Door Roland de Bonth
Elke woensdag bespreekt Ewoud Sanders in de NRC-rubriek ‘Woordhoek’ de herkomst van een woord dat in de actualiteit is. Het verbod om te knuffelen inspireerde hem in zijn column van 1 september 2020 op zoek te gaan naar de oorsprong van dat woord. Door de Dikke Van Dale kwam hij tot de opmerkelijke ontdekking dat knuffelen oorspronkelijk ‘ruw hanteren’ betekende, niet bepaald het tedere omhelzen dat we er nu mee aanduiden. Hoe deze vreemde betekenisverandering precies heeft plaatsgevonden, wordt volgens Sanders niet duidelijk verwoord in de door hem geraadpleegde vakliteratuur.

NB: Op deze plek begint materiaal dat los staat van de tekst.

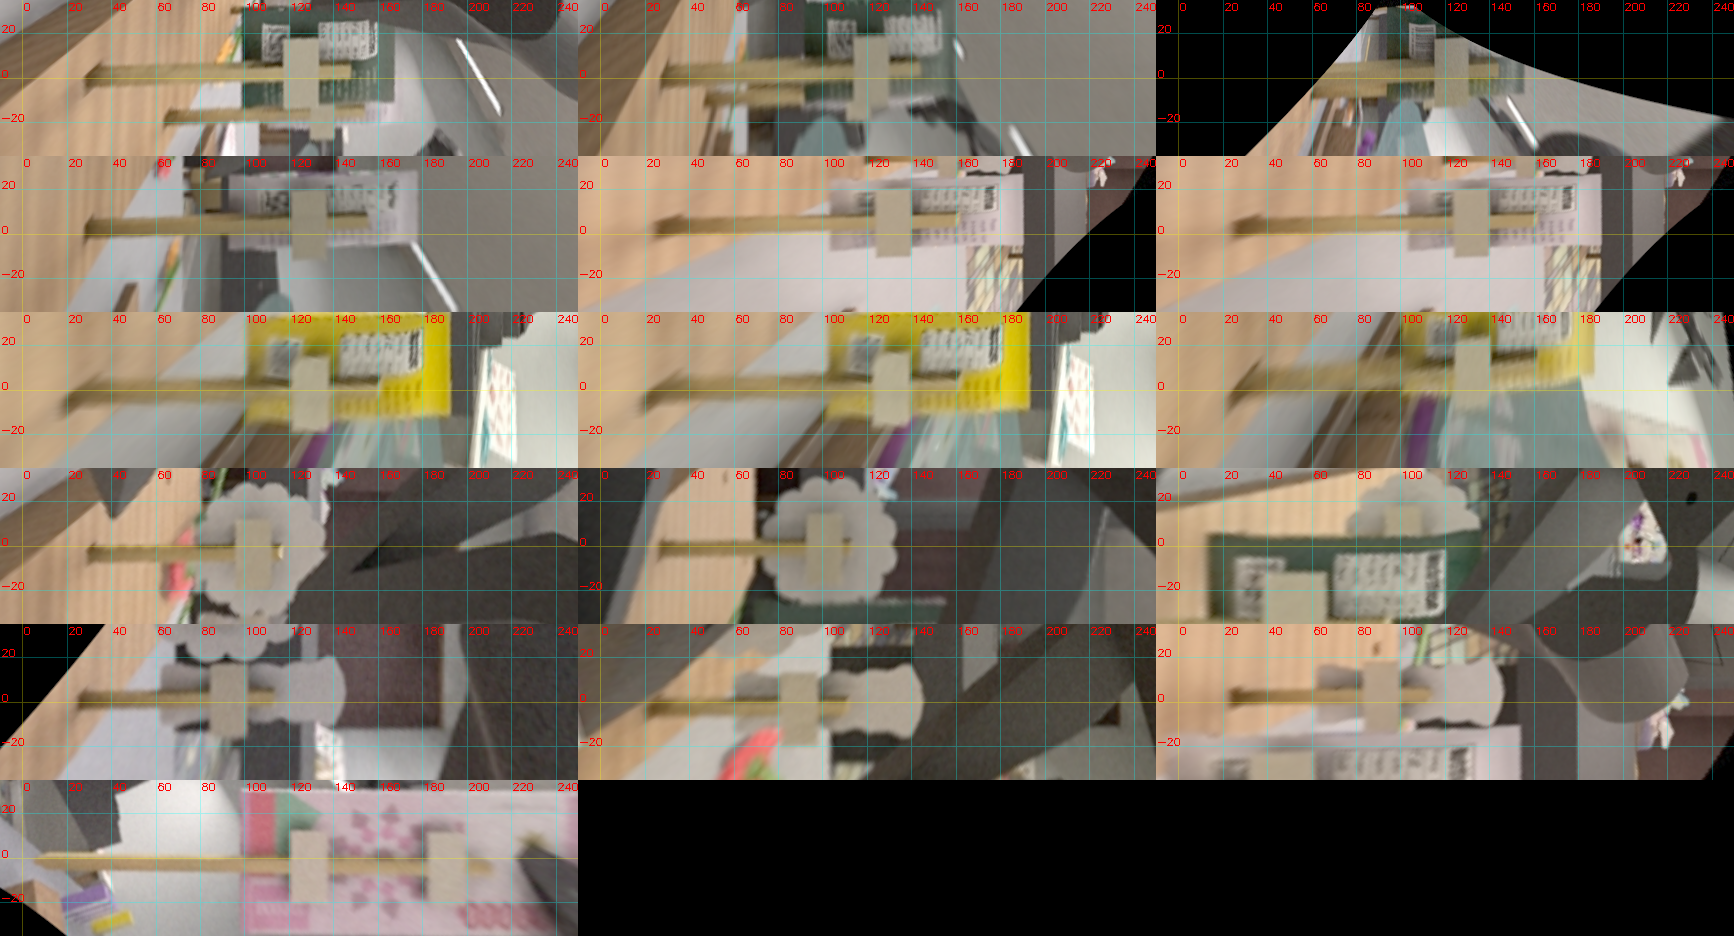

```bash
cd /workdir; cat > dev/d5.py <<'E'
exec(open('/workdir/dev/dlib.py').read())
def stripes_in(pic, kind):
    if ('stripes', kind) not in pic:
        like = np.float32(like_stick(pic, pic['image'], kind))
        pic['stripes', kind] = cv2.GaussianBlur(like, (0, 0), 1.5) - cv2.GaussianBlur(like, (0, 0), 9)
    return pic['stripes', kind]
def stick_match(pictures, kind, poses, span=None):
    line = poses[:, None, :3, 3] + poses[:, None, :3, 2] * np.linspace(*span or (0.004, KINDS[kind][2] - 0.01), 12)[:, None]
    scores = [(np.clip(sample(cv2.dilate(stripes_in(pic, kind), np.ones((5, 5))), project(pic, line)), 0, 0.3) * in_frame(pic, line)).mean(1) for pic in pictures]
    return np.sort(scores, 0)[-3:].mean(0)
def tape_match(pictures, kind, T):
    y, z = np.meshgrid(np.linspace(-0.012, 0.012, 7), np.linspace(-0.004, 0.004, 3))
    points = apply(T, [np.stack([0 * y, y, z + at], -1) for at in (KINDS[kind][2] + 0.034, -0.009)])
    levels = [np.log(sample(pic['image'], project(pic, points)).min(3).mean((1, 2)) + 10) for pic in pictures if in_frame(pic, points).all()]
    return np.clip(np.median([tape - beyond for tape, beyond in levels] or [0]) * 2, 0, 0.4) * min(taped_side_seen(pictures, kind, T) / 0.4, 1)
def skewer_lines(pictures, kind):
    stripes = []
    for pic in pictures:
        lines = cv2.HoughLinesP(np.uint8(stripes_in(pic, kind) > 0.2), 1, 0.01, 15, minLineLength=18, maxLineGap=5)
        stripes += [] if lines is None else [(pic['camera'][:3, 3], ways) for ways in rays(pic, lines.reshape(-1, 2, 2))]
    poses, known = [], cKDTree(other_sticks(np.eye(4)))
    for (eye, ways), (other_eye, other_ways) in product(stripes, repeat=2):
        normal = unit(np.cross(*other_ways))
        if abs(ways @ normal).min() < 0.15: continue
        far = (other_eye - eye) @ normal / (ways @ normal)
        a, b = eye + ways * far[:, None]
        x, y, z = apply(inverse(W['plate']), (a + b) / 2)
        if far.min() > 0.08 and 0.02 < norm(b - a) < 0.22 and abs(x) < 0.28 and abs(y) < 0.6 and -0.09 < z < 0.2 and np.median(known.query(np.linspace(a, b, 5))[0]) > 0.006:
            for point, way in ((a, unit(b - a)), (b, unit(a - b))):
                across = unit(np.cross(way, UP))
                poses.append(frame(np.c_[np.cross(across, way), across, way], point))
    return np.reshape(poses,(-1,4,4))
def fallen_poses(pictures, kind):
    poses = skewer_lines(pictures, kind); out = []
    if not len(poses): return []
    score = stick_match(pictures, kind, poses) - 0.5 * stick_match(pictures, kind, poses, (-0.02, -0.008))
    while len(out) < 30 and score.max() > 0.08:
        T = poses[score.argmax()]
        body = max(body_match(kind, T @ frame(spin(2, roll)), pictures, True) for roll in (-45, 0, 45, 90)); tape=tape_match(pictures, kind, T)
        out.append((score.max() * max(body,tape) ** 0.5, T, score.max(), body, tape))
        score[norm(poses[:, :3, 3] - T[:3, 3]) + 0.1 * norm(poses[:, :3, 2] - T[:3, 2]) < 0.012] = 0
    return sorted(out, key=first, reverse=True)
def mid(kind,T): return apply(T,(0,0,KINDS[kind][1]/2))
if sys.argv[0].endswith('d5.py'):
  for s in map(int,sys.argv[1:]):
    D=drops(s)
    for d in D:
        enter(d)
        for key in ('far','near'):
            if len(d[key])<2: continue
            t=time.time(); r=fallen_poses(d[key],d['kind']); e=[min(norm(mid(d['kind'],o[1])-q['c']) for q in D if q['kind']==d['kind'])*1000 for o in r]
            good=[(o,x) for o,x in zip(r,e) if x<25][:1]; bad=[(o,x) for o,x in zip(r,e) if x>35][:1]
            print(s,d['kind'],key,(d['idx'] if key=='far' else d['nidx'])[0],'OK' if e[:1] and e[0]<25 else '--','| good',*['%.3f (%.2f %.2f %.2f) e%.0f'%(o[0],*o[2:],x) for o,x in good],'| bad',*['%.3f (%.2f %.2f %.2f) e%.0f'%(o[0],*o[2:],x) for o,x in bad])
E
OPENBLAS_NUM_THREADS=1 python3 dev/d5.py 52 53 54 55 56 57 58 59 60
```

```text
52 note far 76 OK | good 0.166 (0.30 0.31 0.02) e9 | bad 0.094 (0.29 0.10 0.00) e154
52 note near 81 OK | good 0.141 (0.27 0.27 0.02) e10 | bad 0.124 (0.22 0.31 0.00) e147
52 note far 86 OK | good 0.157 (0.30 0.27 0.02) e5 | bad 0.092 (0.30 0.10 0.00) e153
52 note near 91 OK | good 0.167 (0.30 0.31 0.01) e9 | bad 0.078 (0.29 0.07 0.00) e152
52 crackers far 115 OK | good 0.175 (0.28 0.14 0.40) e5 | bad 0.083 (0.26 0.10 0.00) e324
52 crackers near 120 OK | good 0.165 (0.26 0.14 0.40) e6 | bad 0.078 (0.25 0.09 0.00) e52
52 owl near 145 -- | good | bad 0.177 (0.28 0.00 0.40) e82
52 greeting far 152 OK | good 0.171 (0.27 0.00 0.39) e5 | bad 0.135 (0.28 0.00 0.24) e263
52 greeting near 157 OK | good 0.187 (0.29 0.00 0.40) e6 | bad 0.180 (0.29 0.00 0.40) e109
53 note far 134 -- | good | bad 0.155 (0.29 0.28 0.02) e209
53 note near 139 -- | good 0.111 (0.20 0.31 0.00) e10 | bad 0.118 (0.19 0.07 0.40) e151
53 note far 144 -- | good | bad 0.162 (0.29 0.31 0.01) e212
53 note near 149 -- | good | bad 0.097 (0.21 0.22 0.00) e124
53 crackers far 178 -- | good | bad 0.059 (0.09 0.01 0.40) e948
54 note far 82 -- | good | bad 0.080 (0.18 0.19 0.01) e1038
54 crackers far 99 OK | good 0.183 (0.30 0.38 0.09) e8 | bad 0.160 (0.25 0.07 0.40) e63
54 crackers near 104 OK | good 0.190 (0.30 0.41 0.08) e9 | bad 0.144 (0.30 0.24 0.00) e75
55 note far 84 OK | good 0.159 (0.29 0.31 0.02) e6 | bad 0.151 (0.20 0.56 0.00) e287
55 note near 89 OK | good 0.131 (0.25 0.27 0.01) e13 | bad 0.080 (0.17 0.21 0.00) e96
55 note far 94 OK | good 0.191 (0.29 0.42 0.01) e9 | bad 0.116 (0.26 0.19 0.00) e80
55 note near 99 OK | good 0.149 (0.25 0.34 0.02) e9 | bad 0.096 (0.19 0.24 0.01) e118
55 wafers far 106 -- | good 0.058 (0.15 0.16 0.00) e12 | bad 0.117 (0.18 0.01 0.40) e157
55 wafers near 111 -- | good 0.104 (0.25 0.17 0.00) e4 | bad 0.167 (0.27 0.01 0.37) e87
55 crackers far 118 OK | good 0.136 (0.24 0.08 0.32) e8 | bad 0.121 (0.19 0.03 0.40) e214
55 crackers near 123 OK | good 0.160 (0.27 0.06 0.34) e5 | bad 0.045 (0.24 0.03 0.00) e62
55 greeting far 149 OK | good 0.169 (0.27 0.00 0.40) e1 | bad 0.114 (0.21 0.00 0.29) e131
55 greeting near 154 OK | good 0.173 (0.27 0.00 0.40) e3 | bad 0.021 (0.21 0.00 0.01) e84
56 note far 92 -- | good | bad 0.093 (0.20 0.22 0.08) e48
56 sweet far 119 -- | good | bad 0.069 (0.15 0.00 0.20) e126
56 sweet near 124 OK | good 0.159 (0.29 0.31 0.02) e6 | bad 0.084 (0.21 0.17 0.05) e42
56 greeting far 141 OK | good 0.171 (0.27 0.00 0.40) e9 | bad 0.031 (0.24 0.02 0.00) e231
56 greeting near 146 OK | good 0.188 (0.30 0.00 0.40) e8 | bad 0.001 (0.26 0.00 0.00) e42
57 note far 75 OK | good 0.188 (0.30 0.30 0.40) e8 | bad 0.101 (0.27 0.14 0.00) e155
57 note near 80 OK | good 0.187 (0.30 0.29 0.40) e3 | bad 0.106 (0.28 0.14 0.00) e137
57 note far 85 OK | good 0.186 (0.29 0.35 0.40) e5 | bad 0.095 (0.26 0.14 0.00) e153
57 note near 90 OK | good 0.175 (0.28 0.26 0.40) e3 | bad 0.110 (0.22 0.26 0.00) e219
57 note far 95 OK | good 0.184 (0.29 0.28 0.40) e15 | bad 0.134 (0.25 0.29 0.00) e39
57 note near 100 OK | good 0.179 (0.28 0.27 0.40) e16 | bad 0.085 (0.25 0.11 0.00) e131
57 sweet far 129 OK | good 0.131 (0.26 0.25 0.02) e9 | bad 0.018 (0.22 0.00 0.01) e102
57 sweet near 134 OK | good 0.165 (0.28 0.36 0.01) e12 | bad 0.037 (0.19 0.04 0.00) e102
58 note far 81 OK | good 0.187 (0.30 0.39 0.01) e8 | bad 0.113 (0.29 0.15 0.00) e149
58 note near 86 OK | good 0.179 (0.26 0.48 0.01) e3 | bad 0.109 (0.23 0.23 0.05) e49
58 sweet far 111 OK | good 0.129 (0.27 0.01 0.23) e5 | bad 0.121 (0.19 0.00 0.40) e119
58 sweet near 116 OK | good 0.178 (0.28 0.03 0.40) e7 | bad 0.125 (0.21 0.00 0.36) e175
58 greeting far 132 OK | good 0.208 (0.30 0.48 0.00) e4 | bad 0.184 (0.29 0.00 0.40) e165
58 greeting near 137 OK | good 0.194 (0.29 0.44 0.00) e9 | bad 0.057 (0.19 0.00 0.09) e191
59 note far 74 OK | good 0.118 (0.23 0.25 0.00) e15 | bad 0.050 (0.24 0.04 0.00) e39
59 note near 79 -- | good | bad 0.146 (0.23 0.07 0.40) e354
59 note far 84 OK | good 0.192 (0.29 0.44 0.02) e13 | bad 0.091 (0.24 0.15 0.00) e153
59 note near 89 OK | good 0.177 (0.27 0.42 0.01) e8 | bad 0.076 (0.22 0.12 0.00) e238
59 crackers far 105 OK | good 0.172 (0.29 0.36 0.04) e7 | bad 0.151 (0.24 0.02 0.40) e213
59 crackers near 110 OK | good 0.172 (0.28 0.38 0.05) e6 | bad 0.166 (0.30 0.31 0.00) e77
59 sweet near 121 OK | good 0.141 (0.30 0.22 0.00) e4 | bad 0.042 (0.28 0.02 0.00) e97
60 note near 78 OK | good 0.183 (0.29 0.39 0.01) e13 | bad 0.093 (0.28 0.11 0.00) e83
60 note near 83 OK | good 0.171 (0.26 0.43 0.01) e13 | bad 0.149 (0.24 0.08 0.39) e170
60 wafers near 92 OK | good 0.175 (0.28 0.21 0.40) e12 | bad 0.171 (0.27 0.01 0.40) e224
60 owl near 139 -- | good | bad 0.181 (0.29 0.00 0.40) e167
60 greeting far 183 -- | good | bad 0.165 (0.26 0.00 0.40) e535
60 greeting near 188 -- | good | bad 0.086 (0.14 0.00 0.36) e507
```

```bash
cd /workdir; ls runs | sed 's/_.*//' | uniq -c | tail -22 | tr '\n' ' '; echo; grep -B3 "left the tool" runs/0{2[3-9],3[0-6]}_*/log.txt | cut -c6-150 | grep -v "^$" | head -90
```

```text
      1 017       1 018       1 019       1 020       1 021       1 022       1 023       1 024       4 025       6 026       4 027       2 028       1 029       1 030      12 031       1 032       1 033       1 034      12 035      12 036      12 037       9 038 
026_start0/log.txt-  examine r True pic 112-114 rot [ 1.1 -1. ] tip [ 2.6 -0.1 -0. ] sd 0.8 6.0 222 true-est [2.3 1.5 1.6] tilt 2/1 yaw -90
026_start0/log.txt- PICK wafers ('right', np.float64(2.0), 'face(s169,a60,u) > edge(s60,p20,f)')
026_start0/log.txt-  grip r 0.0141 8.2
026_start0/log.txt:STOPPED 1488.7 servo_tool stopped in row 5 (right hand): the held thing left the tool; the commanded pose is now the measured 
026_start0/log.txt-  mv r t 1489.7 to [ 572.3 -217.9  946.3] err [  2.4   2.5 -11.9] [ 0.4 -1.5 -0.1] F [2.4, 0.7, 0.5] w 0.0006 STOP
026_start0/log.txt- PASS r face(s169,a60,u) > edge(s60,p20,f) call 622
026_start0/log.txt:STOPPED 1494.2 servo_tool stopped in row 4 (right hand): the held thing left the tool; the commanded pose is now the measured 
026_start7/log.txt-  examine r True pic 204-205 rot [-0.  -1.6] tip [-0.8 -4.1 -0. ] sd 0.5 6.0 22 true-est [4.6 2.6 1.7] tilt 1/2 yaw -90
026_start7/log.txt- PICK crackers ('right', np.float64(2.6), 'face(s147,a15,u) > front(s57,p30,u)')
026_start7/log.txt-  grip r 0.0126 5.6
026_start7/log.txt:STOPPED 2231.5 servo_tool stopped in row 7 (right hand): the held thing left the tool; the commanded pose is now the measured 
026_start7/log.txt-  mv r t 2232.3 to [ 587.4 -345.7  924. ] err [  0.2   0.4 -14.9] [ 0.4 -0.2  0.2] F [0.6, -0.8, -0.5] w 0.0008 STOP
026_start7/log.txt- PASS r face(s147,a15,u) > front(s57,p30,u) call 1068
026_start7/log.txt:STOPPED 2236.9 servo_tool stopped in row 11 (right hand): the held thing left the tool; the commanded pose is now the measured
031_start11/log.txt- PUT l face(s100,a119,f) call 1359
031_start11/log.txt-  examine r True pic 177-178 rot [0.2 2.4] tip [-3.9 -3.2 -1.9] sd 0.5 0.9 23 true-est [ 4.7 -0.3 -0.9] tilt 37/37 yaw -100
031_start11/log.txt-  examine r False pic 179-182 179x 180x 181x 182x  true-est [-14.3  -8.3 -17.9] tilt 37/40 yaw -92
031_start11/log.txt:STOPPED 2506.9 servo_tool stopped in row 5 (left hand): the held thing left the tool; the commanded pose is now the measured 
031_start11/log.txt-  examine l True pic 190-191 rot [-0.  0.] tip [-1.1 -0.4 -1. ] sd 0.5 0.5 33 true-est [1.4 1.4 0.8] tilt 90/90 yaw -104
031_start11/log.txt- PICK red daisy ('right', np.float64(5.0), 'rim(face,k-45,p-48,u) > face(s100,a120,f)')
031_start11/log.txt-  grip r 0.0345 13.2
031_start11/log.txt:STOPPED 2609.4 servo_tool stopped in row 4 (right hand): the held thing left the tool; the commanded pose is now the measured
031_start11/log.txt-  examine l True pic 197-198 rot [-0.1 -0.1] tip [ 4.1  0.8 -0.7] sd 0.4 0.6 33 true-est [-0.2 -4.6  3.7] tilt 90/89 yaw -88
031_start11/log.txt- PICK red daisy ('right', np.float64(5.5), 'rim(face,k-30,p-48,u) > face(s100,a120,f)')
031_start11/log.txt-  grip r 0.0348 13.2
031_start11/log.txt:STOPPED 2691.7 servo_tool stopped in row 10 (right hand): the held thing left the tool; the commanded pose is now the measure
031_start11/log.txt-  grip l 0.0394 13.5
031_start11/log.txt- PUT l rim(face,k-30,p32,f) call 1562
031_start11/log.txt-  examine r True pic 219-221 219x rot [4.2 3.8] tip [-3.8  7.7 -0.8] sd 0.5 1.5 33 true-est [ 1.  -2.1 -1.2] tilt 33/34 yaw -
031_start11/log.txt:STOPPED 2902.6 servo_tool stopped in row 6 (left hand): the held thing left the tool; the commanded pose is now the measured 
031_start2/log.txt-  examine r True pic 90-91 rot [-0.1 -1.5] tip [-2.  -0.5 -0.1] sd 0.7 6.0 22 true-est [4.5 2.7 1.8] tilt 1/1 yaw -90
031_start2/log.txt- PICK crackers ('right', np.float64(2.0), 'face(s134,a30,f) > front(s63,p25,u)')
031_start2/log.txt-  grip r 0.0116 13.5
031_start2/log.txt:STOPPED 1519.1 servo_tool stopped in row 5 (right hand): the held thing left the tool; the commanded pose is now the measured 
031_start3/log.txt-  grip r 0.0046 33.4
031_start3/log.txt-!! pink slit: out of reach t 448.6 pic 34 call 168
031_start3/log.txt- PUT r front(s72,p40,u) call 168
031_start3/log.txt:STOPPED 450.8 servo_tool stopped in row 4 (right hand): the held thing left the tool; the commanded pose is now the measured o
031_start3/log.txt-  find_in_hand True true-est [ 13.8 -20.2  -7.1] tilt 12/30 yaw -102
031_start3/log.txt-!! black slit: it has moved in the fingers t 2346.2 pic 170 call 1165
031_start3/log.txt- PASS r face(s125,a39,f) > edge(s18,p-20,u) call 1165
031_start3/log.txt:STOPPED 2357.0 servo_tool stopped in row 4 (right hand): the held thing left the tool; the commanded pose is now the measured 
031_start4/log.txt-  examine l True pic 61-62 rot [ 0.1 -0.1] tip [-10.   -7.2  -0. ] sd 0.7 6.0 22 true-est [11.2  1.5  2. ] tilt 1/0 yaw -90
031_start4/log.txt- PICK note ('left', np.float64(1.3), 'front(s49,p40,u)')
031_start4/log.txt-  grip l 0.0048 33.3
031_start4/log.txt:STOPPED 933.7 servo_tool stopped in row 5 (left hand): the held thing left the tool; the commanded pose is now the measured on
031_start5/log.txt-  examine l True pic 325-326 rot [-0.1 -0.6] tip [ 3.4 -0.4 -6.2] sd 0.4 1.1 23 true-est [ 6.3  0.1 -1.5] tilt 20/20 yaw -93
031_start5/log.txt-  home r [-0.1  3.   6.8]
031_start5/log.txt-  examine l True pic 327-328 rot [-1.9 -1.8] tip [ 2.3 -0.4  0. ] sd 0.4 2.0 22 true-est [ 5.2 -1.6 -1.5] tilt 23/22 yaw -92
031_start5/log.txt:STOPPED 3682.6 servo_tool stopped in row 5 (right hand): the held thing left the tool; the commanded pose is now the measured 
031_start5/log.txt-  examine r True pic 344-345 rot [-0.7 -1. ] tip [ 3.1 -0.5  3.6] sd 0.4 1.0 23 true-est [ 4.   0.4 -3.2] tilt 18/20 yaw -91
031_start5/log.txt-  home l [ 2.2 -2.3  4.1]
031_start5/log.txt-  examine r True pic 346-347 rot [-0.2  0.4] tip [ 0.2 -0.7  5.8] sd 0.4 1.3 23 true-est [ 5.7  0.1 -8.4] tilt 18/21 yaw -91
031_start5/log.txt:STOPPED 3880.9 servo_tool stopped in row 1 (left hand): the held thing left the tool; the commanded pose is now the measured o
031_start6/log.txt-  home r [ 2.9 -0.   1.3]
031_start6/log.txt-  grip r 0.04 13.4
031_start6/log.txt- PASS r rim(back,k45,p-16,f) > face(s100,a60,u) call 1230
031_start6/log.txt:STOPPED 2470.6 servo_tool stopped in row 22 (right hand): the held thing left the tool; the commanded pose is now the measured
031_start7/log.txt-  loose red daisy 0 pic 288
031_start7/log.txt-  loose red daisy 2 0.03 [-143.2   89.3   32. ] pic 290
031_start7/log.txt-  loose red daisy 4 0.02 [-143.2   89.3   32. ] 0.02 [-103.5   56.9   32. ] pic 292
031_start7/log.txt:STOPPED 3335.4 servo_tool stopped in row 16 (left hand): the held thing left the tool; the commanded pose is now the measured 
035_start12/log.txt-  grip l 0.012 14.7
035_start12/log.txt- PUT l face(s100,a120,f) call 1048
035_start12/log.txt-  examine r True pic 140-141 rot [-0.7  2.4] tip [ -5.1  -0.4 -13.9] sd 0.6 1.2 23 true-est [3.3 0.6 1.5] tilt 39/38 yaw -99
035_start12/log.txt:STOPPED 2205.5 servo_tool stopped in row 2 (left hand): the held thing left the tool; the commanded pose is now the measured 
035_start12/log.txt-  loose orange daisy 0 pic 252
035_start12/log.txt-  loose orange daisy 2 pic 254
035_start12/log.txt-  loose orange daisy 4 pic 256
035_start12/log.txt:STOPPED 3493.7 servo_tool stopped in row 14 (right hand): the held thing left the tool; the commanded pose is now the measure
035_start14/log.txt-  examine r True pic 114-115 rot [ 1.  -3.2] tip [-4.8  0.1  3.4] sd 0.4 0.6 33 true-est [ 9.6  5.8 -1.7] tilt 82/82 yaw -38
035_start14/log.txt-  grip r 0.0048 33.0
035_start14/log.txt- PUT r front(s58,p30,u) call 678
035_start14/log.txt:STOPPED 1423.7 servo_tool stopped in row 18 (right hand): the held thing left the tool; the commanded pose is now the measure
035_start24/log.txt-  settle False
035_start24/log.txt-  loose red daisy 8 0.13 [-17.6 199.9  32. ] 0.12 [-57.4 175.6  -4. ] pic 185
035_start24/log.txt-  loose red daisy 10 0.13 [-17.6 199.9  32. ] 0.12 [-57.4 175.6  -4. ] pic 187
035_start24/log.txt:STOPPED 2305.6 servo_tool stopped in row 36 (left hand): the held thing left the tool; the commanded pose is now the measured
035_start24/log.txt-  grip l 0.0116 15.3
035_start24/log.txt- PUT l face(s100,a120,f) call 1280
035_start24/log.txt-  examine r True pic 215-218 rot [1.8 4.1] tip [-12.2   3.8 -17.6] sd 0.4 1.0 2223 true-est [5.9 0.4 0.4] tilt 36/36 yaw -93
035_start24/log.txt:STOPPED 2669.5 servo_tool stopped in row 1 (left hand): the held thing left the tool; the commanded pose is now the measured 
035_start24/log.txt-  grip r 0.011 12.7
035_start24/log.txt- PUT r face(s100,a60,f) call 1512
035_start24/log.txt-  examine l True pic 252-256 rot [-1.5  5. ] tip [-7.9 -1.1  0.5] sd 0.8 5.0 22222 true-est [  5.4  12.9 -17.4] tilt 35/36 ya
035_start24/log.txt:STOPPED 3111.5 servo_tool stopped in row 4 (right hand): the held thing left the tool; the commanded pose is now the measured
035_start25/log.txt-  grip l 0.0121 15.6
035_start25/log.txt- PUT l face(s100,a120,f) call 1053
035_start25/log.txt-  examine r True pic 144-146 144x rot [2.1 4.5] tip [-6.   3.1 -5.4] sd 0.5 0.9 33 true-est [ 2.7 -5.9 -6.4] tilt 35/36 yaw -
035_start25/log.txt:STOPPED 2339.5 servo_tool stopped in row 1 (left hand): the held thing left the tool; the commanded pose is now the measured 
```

Elke maand bespreken Hans Beelen en Nicoline van der Sijs in de Onze Taal-rubriek ‘Etymologie’ de herkomst van een woord dat in de actualiteit is. De sprinkhanen die sinds begin dit jaar grote delen van Afrika, het Midden-Oosten en Azië plagen, inspireerden hen in hun bijdrage aan het septembernummer op zoek te gaan naar de oorsprong van dat woord en naar de andere namen die aan dat springgrage insect zijn toegekend. Zo ontdekten zij onder meer dat in de oudste gedrukte Nederlandse bijbelvertaling uit 1477 niet wordt gesproken over sprink– maar over spelthanen, met een verwijzing naar de nu weer hippe graansoort.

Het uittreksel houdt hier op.